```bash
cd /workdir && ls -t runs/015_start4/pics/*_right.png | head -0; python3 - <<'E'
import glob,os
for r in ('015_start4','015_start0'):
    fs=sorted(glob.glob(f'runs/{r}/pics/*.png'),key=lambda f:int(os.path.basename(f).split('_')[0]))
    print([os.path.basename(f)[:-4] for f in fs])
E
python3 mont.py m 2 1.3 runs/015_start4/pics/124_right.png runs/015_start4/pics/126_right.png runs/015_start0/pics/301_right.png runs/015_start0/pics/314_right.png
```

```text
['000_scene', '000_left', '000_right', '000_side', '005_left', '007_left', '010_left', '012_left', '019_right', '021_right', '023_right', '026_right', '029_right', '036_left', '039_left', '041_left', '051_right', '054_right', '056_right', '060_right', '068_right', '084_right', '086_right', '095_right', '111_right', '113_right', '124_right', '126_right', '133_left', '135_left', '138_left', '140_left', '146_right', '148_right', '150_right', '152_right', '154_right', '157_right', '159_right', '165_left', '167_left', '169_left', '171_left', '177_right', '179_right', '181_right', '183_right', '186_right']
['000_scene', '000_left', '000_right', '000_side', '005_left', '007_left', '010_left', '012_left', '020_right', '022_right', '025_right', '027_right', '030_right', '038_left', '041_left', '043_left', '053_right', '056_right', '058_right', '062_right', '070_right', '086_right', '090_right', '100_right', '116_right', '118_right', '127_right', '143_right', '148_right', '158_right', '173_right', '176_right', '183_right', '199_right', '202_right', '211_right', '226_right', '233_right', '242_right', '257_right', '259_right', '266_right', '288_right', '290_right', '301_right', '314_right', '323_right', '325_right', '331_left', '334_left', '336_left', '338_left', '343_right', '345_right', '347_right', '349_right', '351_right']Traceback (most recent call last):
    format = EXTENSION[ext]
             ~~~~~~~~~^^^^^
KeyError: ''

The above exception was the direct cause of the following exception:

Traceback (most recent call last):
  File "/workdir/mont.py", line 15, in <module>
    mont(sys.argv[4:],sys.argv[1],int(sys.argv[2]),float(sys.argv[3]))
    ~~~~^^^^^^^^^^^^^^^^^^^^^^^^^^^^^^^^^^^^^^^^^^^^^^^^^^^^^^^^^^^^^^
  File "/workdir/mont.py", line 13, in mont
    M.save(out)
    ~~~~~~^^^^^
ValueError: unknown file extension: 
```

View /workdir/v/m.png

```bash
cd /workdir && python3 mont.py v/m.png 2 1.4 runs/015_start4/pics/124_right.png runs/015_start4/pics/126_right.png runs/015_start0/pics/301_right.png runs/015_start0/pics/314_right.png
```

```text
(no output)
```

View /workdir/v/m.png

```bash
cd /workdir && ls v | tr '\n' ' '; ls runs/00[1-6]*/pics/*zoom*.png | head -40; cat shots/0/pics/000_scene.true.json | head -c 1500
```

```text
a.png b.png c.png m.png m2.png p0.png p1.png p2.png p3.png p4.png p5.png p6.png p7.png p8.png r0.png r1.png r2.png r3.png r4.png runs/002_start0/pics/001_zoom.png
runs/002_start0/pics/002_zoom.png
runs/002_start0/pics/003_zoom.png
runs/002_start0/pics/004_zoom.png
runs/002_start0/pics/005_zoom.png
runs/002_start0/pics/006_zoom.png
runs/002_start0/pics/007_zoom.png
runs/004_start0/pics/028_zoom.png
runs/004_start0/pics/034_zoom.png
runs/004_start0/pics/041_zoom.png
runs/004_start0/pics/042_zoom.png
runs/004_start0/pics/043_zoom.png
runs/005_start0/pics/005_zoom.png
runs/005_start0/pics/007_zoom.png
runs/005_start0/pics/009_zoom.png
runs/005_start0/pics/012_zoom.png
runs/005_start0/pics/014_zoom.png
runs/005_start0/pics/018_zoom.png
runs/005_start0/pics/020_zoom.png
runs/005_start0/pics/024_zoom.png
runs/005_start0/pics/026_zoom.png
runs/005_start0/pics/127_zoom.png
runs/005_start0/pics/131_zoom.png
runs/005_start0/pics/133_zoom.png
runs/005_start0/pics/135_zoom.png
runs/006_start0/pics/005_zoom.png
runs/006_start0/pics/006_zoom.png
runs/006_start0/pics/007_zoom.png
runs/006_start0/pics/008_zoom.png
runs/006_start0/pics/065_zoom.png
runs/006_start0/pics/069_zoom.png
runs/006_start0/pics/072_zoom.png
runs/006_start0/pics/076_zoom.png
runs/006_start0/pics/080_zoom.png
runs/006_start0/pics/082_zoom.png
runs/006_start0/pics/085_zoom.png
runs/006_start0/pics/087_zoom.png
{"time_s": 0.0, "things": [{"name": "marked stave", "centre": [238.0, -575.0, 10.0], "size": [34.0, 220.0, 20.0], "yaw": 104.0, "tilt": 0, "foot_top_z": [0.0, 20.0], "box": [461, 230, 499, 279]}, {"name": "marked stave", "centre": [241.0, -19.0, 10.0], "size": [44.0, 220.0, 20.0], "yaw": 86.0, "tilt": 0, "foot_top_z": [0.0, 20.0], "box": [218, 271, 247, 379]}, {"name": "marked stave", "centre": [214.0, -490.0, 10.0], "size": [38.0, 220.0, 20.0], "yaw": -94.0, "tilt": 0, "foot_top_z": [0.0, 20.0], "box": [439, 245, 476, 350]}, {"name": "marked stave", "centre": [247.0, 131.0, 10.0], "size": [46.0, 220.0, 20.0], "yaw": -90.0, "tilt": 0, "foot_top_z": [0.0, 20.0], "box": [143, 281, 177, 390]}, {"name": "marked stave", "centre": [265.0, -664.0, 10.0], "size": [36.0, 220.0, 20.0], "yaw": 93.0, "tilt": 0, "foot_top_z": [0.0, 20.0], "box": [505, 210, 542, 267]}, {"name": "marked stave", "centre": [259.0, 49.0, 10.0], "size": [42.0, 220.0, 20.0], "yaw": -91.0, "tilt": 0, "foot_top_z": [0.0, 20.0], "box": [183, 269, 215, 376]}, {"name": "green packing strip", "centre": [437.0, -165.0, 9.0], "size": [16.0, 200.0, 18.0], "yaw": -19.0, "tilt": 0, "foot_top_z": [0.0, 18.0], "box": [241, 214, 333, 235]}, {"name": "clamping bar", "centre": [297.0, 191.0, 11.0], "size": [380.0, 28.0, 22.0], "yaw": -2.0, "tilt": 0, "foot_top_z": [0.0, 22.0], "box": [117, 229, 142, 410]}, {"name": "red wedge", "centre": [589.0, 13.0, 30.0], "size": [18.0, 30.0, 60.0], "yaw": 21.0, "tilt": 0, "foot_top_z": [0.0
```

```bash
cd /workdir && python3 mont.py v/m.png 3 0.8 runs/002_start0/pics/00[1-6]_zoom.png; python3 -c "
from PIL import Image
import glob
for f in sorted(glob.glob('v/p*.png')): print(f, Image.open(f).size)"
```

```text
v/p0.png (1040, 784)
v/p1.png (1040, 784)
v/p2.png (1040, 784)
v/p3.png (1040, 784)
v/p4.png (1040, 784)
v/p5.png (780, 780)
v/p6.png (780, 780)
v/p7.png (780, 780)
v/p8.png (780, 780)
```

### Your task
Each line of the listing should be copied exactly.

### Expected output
```bash
cd /workdir && ls -t runs/015_start4/pics/*_right.png | head -0; python3 - <<'E'
import glob,os
for r in ('015_start4','015_start0'):
    fs=sorted(glob.glob(f'runs/{r}/pics/*.png'),key=lambda f:int(os.path.basename(f).split('_')[0]))
    print([os.path.basename(f)[:-4] for f in fs])
E
python3 mont.py m 2 1.3 runs/015_start4/pics/124_right.png runs/015_start4/pics/126_right.png runs/015_start0/pics/301_right.png runs/015_start0/pics/314_right.png
```

```text
['000_scene', '000_left', '000_right', '000_side', '005_left', '007_left', '010_left', '012_left', '019_right', '021_right', '023_right', '026_right', '029_right', '036_left', '039_left', '041_left', '051_right', '054_right', '056_right', '060_right', '068_right', '084_right', '086_right', '095_right', '111_right', '113_right', '124_right', '126_right', '133_left', '135_left', '138_left', '140_left', '146_right', '148_right', '150_right', '152_right', '154_right', '157_right', '159_right', '165_left', '167_left', '169_left', '171_left', '177_right', '179_right', '181_right', '183_right', '186_right']
['000_scene', '000_left', '000_right', '000_side', '005_left', '007_left', '010_left', '012_left', '020_right', '022_right', '025_right', '027_right', '030_right', '038_left', '041_left', '043_left', '053_right', '056_right', '058_right', '062_right', '070_right', '086_right', '090_right', '100_right', '116_right', '118_right', '127_right', '143_right', '148_right', '158_right', '173_right', '176_right', '183_right', '199_right', '202_right', '211_right', '226_right', '233_right', '242_right', '257_right', '259_right', '266_right', '288_right', '290_right', '301_right', '314_right', '323_right', '325_right', '331_left', '334_left', '336_left', '338_left', '343_right', '345_right', '347_right', '349_right', '351_right']Traceback (most recent call last):
    format = EXTENSION[ext]
             ~~~~~~~~~^^^^^
KeyError: ''

The above exception was the direct cause of the following exception:

Traceback (most recent call last):
  File "/workdir/mont.py", line 15, in <module>
    mont(sys.argv[4:],sys.argv[1],int(sys.argv[2]),float(sys.argv[3]))
    ~~~~^^^^^^^^^^^^^^^^^^^^^^^^^^^^^^^^^^^^^^^^^^^^^^^^^^^^^^^^^^^^^^
  File "/workdir/mont.py", line 13, in mont
    M.save(out)
    ~~~~~~^^^^^
ValueError: unknown file extension: 
```

View /workdir/v/m.png

```bash
cd /workdir && python3 mont.py v/m.png 2 1.4 runs/015_start4/pics/124_right.png runs/015_start4/pics/126_right.png runs/015_start0/pics/301_right.png runs/015_start0/pics/314_right.png
```

```text
(no output)
```

View /workdir/v/m.png

```bash
cd /workdir && ls v | tr '\n' ' '; ls runs/00[1-6]*/pics/*zoom*.png | head -40; cat shots/0/pics/000_scene.true.json | head -c 1500
```

```text
a.png b.png c.png m.png m2.png p0.png p1.png p2.png p3.png p4.png p5.png p6.png p7.png p8.png r0.png r1.png r2.png r3.png r4.png runs/002_start0/pics/001_zoom.png
runs/002_start0/pics/002_zoom.png
runs/002_start0/pics/003_zoom.png
runs/002_start0/pics/004_zoom.png
runs/002_start0/pics/005_zoom.png
runs/002_start0/pics/006_zoom.png
runs/002_start0/pics/007_zoom.png
runs/004_start0/pics/028_zoom.png
runs/004_start0/pics/034_zoom.png
runs/004_start0/pics/041_zoom.png
runs/004_start0/pics/042_zoom.png
runs/004_start0/pics/043_zoom.png
runs/005_start0/pics/005_zoom.png
runs/005_start0/pics/007_zoom.png
runs/005_start0/pics/009_zoom.png
runs/005_start0/pics/012_zoom.png
runs/005_start0/pics/014_zoom.png
runs/005_start0/pics/018_zoom.png
runs/005_start0/pics/020_zoom.png
runs/005_start0/pics/024_zoom.png
runs/005_start0/pics/026_zoom.png
runs/005_start0/pics/127_zoom.png
runs/005_start0/pics/131_zoom.png
runs/005_start0/pics/133_zoom.png
runs/005_start0/pics/135_zoom.png
runs/006_start0/pics/005_zoom.png
runs/006_start0/pics/006_zoom.png
runs/006_start0/pics/007_zoom.png
runs/006_start0/pics/008_zoom.png
runs/006_start0/pics/065_zoom.png
runs/006_start0/pics/069_zoom.png
runs/006_start0/pics/072_zoom.png
runs/006_start0/pics/076_zoom.png
runs/006_start0/pics/080_zoom.png
runs/006_start0/pics/082_zoom.png
runs/006_start0/pics/085_zoom.png
runs/006_start0/pics/087_zoom.png
{"time_s": 0.0, "things": [{"name": "marked stave", "centre": [238.0, -575.0, 10.0], "size": [34.0, 220.0, 20.0], "yaw": 104.0, "tilt": 0, "foot_top_z": [0.0, 20.0], "box": [461, 230, 499, 279]}, {"name": "marked stave", "centre": [241.0, -19.0, 10.0], "size": [44.0, 220.0, 20.0], "yaw": 86.0, "tilt": 0, "foot_top_z": [0.0, 20.0], "box": [218, 271, 247, 379]}, {"name": "marked stave", "centre": [214.0, -490.0, 10.0], "size": [38.0, 220.0, 20.0], "yaw": -94.0, "tilt": 0, "foot_top_z": [0.0, 20.0], "box": [439, 245, 476, 350]}, {"name": "marked stave", "centre": [247.0, 131.0, 10.0], "size": [46.0, 220.0, 20.0], "yaw": -90.0, "tilt": 0, "foot_top_z": [0.0, 20.0], "box": [143, 281, 177, 390]}, {"name": "marked stave", "centre": [265.0, -664.0, 10.0], "size": [36.0, 220.0, 20.0], "yaw": 93.0, "tilt": 0, "foot_top_z": [0.0, 20.0], "box": [505, 210, 542, 267]}, {"name": "marked stave", "centre": [259.0, 49.0, 10.0], "size": [42.0, 220.0, 20.0], "yaw": -91.0, "tilt": 0, "foot_top_z": [0.0, 20.0], "box": [183, 269, 215, 376]}, {"name": "green packing strip", "centre": [437.0, -165.0, 9.0], "size": [16.0, 200.0, 18.0], "yaw": -19.0, "tilt": 0, "foot_top_z": [0.0, 18.0], "box": [241, 214, 333, 235]}, {"name": "clamping bar", "centre": [297.0, 191.0, 11.0], "size": [380.0, 28.0, 22.0], "yaw": -2.0, "tilt": 0, "foot_top_z": [0.0, 22.0], "box": [117, 229, 142, 410]}, {"name": "red wedge", "centre": [589.0, 13.0, 30.0], "size": [18.0, 30.0, 60.0], "yaw": 21.0, "tilt": 0, "foot_top_z": [0.0
```

```bash
cd /workdir && python3 mont.py v/m.png 3 0.8 runs/002_start0/pics/00[1-6]_zoom.png; python3 -c "
from PIL import Image
import glob
for f in sorted(glob.glob('v/p*.png')): print(f, Image.open(f).size)"
```

```text
v/p0.png (1040, 784)
v/p1.png (1040, 784)
v/p2.png (1040, 784)
v/p3.png (1040, 784)
v/p4.png (1040, 784)
v/p5.png (780, 780)
v/p6.png (780, 780)
v/p7.png (780, 780)
v/p8.png (780, 780)
```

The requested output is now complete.